NONA SINFONIA, A OBRA PRIMA DE BEETHOVEN E O MUNDO NA ÉPOCA DE SUA CRIAÇÃO - HARVEY SACHS.

   Este admirável livro começa pela biografia de Beethoven. Por ser conhecida por todos, é a parte menos fascinante. Muito melhor é quando o autor, Harvey Sachs, discorre sobre o ano de 1824, tema central deste pequeno livro de apenas 220 páginas.
  Para o autor, o romantismo é uma reação para a decepção. O fim das guerras napoleônicas podem ter sido um alivio, mas trouxeram como consequência imediata, o começo de uma época de censura e de repressão. A alma artística, ansiando por liberdade, se refugia dentro de si mesma e cria o mundo romântico, mundo que dura até hoje.
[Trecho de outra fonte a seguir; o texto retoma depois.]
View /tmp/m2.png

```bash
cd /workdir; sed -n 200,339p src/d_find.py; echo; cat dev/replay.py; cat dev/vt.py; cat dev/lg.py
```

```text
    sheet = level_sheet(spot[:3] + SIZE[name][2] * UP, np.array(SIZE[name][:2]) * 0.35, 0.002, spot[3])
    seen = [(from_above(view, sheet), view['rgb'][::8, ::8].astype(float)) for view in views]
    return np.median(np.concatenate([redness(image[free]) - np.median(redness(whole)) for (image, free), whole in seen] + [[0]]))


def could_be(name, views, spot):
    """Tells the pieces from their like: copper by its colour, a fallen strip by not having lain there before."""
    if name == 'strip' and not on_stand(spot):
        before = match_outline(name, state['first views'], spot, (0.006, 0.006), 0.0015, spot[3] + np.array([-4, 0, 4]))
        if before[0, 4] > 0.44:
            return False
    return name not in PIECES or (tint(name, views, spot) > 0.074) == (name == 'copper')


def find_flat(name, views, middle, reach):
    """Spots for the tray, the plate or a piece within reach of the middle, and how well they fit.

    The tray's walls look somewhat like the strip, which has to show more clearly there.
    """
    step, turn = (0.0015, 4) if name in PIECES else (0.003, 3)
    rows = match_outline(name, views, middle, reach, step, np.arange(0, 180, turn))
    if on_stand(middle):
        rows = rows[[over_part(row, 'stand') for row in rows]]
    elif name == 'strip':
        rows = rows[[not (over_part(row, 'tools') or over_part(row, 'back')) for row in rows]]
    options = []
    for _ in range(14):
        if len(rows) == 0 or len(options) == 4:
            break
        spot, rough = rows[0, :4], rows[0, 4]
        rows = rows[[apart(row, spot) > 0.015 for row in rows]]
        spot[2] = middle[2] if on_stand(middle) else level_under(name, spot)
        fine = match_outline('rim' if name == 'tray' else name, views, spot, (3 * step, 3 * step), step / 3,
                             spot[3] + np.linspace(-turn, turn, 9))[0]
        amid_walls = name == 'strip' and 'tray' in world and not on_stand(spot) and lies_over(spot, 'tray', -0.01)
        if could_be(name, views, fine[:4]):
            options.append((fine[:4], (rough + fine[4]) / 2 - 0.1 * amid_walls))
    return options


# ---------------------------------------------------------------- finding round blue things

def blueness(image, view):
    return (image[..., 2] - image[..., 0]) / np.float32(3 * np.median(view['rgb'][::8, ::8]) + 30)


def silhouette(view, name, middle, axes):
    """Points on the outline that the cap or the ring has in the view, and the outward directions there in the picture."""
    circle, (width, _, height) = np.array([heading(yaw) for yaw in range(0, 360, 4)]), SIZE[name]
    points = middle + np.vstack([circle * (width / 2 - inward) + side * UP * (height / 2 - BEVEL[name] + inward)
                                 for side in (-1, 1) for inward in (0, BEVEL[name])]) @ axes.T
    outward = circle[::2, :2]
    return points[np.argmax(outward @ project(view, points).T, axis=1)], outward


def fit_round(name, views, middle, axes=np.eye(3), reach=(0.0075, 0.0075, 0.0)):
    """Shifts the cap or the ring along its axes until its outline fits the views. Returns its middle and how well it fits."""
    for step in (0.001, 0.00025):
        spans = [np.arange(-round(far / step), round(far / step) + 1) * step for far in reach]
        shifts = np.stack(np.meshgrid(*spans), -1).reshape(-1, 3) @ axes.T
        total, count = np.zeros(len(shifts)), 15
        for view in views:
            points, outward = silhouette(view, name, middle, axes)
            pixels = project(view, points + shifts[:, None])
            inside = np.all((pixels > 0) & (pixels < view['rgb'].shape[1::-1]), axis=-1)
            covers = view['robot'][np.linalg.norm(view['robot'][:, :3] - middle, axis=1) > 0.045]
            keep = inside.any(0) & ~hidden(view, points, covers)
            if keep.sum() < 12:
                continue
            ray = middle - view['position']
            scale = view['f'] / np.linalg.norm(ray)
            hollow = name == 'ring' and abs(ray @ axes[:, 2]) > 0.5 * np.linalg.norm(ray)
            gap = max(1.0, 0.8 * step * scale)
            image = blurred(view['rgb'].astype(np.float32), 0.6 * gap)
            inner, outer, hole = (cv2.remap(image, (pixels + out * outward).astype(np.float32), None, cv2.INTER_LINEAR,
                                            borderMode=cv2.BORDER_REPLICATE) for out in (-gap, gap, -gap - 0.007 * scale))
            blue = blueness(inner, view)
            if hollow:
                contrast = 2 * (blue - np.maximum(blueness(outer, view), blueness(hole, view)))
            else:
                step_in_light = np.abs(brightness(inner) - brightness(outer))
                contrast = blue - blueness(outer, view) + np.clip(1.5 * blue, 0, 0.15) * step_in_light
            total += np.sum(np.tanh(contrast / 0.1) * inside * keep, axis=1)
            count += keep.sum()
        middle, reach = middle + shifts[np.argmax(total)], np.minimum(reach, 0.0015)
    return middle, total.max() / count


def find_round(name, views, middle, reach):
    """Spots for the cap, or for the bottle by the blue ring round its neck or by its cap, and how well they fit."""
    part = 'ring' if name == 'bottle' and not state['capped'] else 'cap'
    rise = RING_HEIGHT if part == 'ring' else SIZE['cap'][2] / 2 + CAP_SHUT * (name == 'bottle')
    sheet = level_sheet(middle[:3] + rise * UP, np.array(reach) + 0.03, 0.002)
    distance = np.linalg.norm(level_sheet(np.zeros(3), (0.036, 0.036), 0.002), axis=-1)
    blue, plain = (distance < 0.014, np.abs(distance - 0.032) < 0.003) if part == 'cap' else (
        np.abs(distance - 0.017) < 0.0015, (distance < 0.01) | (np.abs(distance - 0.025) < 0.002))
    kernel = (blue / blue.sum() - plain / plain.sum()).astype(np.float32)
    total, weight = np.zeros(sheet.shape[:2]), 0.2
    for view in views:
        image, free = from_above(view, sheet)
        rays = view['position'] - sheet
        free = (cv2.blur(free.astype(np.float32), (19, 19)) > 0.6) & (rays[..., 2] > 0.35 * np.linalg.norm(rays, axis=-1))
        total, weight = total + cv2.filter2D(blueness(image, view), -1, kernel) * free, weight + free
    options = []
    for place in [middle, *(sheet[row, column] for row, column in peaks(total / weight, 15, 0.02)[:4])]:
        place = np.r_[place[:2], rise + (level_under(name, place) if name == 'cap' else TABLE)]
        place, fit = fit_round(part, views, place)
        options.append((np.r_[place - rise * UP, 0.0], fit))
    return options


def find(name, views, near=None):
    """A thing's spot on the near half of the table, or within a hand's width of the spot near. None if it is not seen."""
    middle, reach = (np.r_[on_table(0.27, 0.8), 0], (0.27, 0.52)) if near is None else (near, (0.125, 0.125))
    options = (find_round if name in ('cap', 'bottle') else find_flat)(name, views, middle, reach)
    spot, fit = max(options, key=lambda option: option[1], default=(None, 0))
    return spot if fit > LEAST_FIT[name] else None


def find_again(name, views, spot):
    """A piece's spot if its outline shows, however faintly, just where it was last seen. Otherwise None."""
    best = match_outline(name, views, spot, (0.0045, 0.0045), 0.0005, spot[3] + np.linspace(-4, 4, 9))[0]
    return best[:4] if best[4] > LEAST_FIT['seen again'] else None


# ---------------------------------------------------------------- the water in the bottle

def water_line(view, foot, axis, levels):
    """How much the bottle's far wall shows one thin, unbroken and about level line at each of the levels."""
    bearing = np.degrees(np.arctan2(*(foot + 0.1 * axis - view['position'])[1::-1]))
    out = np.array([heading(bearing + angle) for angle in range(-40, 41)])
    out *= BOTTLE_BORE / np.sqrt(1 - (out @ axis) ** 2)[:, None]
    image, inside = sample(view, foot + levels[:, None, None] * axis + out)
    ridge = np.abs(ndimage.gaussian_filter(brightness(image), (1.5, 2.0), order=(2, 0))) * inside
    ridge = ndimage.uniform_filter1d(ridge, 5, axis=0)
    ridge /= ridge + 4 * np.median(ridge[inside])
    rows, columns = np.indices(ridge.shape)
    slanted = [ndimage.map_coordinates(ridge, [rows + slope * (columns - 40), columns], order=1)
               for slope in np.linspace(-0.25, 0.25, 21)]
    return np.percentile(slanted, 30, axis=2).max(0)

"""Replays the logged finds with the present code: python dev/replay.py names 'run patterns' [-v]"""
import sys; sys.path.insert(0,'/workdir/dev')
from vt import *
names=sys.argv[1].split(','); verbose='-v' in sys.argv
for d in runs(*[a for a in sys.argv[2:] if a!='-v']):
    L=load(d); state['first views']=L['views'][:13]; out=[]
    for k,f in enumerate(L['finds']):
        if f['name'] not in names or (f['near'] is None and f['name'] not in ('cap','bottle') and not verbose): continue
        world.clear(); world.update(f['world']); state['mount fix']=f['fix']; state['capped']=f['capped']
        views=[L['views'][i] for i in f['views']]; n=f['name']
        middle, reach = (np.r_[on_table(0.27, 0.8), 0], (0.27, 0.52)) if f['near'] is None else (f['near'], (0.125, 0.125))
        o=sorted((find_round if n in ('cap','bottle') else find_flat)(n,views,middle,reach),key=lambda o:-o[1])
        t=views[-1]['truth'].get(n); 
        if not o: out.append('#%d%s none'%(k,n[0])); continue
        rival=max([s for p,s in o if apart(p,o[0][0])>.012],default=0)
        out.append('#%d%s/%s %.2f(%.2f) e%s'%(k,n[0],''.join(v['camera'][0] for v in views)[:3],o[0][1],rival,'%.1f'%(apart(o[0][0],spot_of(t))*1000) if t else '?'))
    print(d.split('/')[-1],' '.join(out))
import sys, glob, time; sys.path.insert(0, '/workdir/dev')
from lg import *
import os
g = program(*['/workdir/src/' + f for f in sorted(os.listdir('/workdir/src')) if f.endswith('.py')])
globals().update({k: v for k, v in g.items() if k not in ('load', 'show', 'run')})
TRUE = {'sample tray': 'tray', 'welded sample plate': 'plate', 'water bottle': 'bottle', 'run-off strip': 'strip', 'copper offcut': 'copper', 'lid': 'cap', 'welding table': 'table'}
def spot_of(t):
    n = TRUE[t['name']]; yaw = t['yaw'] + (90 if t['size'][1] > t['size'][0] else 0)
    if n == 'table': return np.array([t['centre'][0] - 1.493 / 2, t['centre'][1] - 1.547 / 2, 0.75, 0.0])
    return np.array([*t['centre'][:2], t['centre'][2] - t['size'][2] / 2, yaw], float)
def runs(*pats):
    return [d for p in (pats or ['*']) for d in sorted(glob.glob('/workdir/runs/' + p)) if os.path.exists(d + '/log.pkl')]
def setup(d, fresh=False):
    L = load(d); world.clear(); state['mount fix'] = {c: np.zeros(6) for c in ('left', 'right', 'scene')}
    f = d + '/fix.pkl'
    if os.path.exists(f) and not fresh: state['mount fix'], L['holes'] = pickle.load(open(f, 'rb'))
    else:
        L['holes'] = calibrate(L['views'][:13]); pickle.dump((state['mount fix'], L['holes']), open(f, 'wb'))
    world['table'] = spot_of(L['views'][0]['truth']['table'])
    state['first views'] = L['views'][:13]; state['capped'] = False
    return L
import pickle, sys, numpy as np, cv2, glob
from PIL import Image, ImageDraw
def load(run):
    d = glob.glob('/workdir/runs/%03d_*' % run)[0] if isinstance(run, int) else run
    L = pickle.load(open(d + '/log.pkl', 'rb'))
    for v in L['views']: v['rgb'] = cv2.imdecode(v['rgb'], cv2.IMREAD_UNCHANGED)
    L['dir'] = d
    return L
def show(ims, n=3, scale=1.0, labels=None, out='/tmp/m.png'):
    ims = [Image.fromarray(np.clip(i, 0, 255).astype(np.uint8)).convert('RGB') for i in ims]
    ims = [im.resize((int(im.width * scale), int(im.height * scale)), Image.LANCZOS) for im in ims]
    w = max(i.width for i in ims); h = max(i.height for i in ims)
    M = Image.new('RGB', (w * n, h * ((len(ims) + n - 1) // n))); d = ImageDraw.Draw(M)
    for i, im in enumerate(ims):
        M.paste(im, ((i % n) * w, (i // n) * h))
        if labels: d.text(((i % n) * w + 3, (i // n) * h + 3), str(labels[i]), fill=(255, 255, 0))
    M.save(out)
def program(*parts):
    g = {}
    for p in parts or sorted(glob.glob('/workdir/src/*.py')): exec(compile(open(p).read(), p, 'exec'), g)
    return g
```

  1824 é o ano da estreia da Nona Sinfonia de Beethoven, em Viena, maio. Sachs analisa os grandes artistas em atividade plena durante esse ano: Stendhal, Byron, Delacroix, Schubert, Pushkin, Heinrich Heine. Claro que havia muito mais, Shelley, Balzac, Goethe, Leopardi eram dessa época, mas os artistas destacados são aqueles que em espírito têm mais afinidade com a Nona Sinfonia. Sachs mostra como e porquê.
  Na terceira parte ele descreve em palavras, momento a momento da imensa sinfonia. Sachs sabe música, mas escreve para leigos, e assim, luta para descrever música em palavras e não em notas e harmonias. É fascinante e também insatisfatório.
  Depois ele nos mostra as opiniões de Berlioz, Wagner, Verdi, Schumann e Donizetti sobre a Nona. E então vem a coda, o final do livro. Eu o recomendo como leitura ótima para quem começa a ouvir música séria.
  Beethoven foi o primeiro artista, seja na música ou na literatura, a se ver como um homem que trabalha para o futuro. Nem Bach e nem Mozart escreviam para a posteridade. Bach dialogava com Deus, e pensava fazer música funcional, para a glória dos céus. Mozart sabia de seu valor, mas achava que sua arte seria descartada, esquecida. Nenhum deles sequer sonhava em ser lembrado vinte anos após sua morte, quanto mais dois séculos. Beethoven não. Ele ousou se considerar mais memorável que os reis de seu tempo. Foi o modelo e o inventor do que chamamos de gênio. ( Michelangelo sabia ser genial, mas o modo como ele se via era totalmente diferente do que hoje entendemos ser um gênio. O italiano estaria mais próximo do herói. Beethoven é o artista genial como hoje o entendemos ).
  Vivemos agora, em 2017, um repúdio ao grande homem. A classe midiática luta contra aquele que se destaca. Ela defende a massa, o movimento de grupo, o modesto participante de um todo, o anônimo. Tudo tolice! O mundo sem grandes homens e grandes mulheres e grandes gays é um mundo a mercê do medíocre.